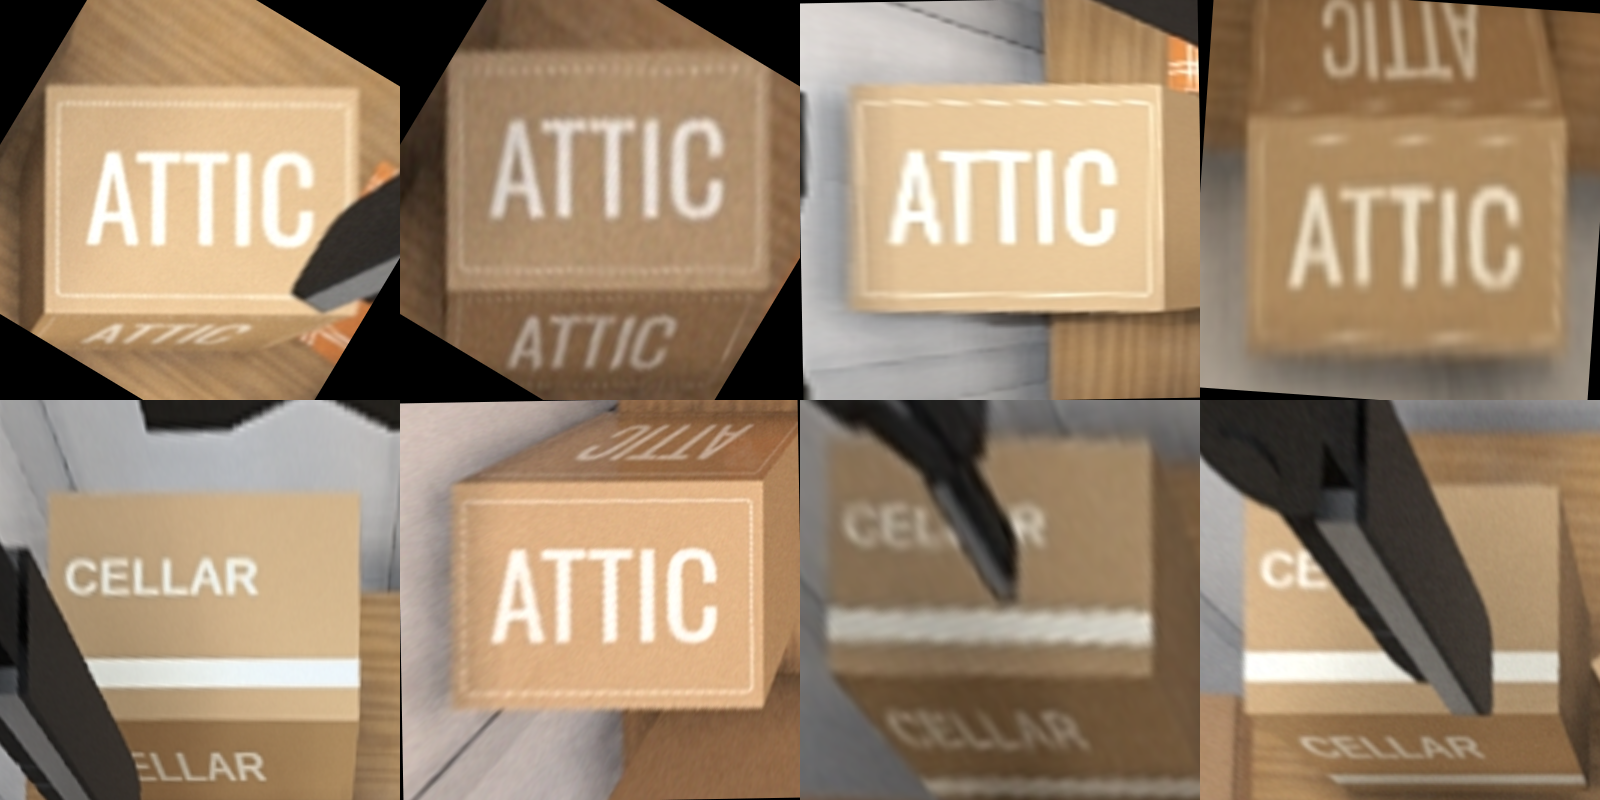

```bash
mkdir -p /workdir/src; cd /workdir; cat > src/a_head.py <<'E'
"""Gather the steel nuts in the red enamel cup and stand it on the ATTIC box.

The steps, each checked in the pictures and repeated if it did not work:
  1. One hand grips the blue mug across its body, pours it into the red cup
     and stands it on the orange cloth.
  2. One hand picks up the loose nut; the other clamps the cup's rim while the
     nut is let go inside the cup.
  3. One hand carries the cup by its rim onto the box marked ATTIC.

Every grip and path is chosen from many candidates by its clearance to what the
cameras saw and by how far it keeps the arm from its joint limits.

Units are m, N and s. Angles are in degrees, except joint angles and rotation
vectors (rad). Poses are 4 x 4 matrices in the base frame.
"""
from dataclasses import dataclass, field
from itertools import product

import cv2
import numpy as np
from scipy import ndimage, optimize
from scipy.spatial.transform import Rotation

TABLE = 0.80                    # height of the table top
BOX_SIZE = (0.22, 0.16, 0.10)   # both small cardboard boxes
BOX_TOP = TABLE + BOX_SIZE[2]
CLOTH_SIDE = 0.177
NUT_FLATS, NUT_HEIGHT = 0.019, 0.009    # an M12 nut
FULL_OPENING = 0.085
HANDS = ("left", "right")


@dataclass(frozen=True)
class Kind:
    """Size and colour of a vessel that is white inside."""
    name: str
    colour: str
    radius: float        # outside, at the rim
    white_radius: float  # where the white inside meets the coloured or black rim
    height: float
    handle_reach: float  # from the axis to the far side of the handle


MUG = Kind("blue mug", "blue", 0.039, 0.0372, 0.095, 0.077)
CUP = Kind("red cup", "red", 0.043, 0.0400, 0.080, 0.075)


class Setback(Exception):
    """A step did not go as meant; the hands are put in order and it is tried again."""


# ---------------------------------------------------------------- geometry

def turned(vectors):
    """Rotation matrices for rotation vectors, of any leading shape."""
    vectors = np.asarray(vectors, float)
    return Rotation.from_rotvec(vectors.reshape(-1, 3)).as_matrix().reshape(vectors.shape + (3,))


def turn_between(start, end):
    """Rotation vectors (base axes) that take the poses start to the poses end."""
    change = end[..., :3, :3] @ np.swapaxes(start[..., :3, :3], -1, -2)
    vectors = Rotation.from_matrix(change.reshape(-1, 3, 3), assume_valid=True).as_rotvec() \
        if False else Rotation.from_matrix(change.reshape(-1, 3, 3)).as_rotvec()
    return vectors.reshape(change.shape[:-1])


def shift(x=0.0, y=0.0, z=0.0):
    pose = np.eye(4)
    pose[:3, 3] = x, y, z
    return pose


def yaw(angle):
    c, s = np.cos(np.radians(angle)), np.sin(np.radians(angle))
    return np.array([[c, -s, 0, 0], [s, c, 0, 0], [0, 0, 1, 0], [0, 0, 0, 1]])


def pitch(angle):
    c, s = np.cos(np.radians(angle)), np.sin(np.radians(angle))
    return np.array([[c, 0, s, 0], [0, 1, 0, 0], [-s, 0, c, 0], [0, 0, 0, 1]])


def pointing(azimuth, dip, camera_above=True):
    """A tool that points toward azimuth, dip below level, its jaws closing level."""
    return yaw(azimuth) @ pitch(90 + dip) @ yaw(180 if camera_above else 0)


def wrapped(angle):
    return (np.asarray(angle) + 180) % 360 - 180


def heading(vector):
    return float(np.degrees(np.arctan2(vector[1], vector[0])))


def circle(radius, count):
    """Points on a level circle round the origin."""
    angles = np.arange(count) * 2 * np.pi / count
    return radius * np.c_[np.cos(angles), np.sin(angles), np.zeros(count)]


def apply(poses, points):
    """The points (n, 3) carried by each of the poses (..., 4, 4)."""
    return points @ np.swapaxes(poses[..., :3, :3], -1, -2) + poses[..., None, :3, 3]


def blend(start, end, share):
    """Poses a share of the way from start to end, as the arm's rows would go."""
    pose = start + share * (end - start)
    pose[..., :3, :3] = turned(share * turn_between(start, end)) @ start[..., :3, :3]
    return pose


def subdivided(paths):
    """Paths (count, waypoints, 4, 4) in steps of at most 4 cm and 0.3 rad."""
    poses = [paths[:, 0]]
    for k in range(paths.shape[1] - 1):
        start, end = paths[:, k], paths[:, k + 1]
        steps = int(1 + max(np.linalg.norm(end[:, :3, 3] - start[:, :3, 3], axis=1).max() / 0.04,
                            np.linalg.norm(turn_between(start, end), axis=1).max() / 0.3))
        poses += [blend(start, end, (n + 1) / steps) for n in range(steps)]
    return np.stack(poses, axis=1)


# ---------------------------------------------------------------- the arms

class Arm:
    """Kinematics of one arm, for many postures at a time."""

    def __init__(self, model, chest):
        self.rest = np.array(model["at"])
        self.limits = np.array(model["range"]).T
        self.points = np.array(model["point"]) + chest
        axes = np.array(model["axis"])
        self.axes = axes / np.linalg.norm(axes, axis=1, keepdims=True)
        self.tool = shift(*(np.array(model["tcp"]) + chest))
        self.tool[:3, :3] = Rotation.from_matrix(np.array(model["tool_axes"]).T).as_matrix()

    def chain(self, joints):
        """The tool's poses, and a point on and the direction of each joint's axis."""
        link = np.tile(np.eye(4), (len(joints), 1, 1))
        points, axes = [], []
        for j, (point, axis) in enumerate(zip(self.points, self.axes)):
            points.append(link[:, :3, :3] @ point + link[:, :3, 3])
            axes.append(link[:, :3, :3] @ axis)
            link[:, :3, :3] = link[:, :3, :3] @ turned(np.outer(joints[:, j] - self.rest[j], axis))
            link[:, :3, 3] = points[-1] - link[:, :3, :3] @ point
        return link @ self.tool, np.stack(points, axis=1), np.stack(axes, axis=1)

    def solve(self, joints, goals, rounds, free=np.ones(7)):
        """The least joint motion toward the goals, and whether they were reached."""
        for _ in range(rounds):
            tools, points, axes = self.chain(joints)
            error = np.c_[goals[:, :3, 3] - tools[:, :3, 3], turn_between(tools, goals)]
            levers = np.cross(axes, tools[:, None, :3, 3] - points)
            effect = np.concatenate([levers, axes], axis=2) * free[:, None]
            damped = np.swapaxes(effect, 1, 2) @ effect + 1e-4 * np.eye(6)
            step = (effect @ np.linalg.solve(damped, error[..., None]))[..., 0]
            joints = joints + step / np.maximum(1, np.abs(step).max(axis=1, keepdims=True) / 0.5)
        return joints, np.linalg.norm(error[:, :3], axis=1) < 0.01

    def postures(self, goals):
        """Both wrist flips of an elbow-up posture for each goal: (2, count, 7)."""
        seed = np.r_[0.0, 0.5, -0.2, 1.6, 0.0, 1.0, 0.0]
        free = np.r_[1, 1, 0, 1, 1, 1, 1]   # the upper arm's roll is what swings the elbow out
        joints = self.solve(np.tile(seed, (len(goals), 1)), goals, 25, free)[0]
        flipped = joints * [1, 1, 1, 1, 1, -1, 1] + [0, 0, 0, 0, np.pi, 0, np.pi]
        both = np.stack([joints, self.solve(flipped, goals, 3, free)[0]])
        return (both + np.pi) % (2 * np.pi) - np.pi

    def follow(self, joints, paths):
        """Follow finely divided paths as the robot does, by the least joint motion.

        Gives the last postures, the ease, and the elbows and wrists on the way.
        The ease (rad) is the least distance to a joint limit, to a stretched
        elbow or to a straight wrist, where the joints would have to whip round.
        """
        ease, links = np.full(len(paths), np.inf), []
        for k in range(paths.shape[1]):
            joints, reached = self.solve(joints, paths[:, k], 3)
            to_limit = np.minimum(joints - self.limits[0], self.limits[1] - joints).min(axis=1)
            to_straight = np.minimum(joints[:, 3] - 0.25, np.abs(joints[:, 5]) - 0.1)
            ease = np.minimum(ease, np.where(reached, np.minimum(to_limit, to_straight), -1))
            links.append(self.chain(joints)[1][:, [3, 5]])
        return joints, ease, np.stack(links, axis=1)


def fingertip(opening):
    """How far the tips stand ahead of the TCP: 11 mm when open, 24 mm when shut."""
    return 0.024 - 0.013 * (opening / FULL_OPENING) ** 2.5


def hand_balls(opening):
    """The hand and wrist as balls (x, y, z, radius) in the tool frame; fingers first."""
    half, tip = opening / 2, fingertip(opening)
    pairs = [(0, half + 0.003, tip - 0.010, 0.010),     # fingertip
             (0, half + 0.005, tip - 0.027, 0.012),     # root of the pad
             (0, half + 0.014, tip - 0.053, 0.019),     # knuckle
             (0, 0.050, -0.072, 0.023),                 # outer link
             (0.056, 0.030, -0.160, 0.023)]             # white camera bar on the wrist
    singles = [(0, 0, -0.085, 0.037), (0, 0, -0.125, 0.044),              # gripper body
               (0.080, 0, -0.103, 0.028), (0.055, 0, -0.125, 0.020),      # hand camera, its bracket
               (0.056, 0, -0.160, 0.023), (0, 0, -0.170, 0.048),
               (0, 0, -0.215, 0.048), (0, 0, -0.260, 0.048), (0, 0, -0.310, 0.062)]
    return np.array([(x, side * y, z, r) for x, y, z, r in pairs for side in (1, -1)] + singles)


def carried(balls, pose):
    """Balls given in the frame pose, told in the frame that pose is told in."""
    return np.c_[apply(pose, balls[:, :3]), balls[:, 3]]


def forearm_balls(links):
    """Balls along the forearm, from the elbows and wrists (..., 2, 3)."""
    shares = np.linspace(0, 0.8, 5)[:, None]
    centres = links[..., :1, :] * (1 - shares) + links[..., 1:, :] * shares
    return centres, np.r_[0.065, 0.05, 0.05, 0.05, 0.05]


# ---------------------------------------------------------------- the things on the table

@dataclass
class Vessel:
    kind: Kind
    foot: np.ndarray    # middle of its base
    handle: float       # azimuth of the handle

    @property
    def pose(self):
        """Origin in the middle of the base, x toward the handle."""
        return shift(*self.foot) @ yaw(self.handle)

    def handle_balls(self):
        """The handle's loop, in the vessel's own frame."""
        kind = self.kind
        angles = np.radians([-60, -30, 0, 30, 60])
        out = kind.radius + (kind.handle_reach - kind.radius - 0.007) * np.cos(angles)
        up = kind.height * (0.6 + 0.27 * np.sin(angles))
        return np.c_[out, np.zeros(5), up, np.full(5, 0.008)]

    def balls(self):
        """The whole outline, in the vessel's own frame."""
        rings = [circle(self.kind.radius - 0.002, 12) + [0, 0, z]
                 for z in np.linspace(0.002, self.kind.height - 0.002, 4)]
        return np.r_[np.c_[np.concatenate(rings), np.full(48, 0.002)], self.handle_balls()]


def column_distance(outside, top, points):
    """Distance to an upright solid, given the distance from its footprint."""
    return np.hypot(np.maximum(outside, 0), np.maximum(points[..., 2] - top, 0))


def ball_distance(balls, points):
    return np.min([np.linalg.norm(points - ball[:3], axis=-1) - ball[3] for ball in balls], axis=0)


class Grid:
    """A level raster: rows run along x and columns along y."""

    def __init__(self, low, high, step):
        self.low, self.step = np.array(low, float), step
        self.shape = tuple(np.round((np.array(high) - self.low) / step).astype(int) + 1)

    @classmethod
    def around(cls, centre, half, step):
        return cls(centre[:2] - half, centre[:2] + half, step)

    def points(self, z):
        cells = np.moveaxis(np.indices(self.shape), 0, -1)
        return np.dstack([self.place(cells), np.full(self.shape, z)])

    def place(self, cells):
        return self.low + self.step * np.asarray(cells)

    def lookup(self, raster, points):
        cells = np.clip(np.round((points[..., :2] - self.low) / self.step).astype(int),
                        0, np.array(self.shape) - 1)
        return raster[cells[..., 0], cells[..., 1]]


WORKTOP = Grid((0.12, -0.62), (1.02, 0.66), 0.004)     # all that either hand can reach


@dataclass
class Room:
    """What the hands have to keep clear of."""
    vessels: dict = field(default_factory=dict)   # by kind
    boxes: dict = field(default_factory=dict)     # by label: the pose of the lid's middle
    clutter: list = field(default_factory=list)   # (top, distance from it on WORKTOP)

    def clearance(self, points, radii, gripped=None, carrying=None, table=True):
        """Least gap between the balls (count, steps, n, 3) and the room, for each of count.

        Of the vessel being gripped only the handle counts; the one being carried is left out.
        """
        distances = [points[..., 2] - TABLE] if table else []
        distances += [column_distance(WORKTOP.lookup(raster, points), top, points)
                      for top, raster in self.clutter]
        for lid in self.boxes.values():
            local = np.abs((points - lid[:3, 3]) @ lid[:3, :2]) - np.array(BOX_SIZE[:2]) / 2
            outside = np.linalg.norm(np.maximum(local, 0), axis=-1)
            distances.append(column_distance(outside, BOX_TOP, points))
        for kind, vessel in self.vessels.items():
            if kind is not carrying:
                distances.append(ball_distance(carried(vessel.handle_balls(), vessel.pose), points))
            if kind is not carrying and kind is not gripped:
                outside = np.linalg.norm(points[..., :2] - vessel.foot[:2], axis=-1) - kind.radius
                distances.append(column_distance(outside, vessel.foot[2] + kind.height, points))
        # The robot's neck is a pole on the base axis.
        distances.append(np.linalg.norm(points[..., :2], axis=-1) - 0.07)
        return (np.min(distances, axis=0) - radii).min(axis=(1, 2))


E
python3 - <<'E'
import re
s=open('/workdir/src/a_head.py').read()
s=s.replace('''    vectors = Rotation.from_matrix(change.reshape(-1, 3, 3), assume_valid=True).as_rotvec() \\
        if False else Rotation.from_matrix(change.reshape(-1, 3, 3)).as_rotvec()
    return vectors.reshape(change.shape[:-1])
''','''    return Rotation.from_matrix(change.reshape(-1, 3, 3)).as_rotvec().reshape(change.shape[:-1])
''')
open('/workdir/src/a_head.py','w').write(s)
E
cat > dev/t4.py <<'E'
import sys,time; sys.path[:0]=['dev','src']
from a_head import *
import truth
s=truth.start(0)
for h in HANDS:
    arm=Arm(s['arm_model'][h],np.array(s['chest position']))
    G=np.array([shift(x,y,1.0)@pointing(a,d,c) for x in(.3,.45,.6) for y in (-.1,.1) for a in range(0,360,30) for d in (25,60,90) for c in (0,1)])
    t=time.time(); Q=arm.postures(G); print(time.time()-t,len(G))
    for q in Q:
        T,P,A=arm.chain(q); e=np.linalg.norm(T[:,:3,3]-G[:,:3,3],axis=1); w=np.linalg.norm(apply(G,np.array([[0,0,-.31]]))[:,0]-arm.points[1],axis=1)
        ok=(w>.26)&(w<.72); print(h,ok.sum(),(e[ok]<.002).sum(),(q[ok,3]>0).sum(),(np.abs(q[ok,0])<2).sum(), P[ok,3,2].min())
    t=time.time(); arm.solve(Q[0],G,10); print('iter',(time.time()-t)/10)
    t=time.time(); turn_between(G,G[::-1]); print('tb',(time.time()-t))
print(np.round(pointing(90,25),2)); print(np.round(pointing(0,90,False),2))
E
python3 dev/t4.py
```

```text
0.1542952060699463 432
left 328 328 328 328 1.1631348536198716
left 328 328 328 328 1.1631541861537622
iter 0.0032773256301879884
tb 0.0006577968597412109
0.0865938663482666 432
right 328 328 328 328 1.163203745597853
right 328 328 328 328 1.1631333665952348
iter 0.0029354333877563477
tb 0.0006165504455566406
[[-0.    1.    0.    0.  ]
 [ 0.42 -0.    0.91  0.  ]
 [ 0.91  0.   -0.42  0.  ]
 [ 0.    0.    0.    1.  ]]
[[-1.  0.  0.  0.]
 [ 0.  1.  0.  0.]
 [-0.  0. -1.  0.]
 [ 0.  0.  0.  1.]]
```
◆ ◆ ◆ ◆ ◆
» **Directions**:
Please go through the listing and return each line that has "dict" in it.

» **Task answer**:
    vessels: dict = field(default_factory=dict)   # by kind
    boxes: dict = field(default_factory=dict)     # by label: the pose of the lid's middle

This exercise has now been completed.